Actifio, Cloudera, Eventbrite and Hortonworks all raised financing at a $1B+ valuation in the last month. And each of the respective billion-dollar rounds were led by the private investing arm of either a hedge fund or mutual fund. Now, using CB Insights data, the prevalence of hedge funds and mutual funds among the current crop of billion-dollar startups becomes quite apparent.
Hedge funds and mutual funds have collectively invested in 44% of the current crop of private, venture-backed companies that have raised financing at a $1B+ valuation. And corporations and corporate venture arms are even more well-represented – having invested in a notable 71% of the billion-dollar club.
As we’d previously highlighted, getting to a $1 billion dollar valuation takes significant amounts of capital and so the influx of well-heeled mutual and hedge fund and corporations may not be all that surprising.
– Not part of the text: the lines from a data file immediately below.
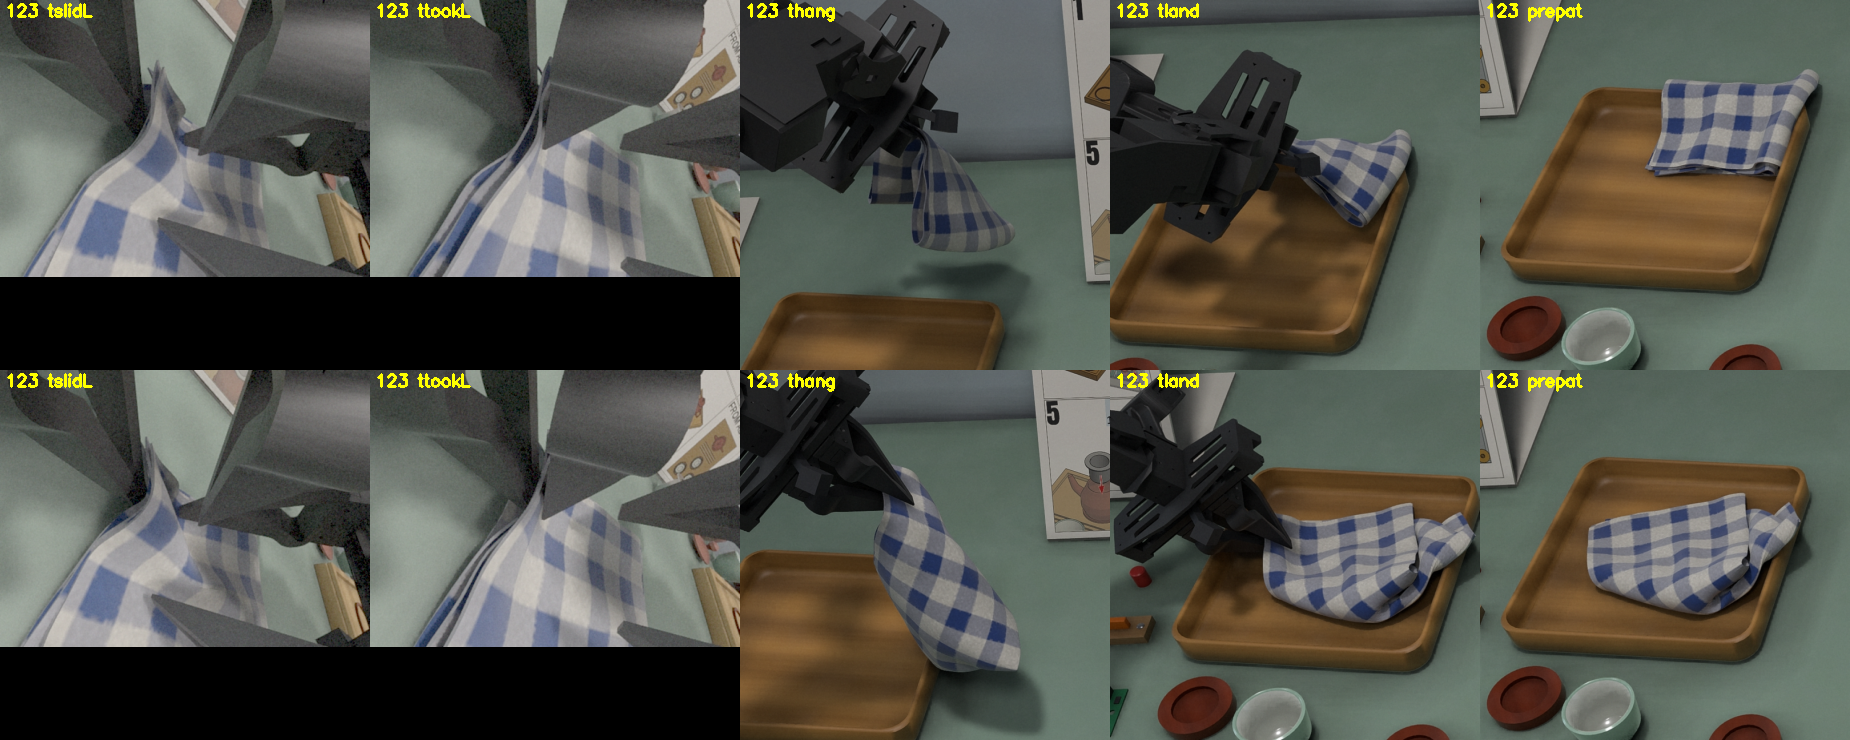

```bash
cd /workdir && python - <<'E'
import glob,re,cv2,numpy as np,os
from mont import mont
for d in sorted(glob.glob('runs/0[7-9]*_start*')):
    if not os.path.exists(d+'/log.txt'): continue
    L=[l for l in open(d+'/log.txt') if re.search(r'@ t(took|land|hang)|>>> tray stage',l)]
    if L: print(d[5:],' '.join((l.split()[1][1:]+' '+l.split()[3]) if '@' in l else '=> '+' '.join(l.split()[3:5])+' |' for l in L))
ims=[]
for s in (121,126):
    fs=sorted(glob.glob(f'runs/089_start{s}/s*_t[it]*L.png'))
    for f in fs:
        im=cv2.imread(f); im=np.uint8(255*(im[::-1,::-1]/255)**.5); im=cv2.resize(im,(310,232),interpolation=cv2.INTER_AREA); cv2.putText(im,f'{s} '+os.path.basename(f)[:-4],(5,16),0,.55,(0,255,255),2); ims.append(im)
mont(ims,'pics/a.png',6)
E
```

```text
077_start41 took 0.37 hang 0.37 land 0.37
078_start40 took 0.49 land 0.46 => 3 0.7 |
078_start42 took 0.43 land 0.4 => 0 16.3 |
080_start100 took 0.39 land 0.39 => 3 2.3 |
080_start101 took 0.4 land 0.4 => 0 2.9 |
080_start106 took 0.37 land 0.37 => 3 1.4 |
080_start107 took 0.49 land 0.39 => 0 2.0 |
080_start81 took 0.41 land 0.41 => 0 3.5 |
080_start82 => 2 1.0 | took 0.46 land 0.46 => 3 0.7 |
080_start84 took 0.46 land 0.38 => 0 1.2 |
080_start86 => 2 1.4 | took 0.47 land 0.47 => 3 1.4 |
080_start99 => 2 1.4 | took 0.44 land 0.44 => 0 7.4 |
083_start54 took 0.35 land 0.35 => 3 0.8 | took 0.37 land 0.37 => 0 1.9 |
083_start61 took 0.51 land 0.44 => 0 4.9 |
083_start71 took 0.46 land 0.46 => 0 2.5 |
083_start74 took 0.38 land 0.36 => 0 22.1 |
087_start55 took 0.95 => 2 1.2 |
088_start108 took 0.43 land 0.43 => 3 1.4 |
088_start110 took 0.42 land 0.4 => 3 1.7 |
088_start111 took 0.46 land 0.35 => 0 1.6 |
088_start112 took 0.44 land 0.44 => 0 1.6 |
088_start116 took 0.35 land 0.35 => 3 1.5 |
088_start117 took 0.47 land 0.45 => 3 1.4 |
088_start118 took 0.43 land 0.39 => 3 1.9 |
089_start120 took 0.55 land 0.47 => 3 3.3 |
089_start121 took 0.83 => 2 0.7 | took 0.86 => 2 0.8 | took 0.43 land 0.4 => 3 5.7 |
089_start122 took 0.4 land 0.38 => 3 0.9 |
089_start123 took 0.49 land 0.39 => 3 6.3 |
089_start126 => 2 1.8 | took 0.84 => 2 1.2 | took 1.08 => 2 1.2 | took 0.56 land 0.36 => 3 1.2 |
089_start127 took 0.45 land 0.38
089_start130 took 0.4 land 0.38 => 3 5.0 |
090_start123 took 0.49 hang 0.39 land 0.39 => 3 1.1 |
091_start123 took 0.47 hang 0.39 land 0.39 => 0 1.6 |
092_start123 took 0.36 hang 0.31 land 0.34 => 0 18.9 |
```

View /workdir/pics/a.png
The chart below highlights the investor types most prominent among the billion-dollar club. While the VCs who got in early stand to reap the biggest gains from the potential unicorn exits, it seems the addition of a hedge fund, mutual fund or cash-rich corporate investor has become a precondition to achieve a $1B+ valuation.
All of the underlying exit and investor data used in this research brief is on the CB Insights Venture Capital Database.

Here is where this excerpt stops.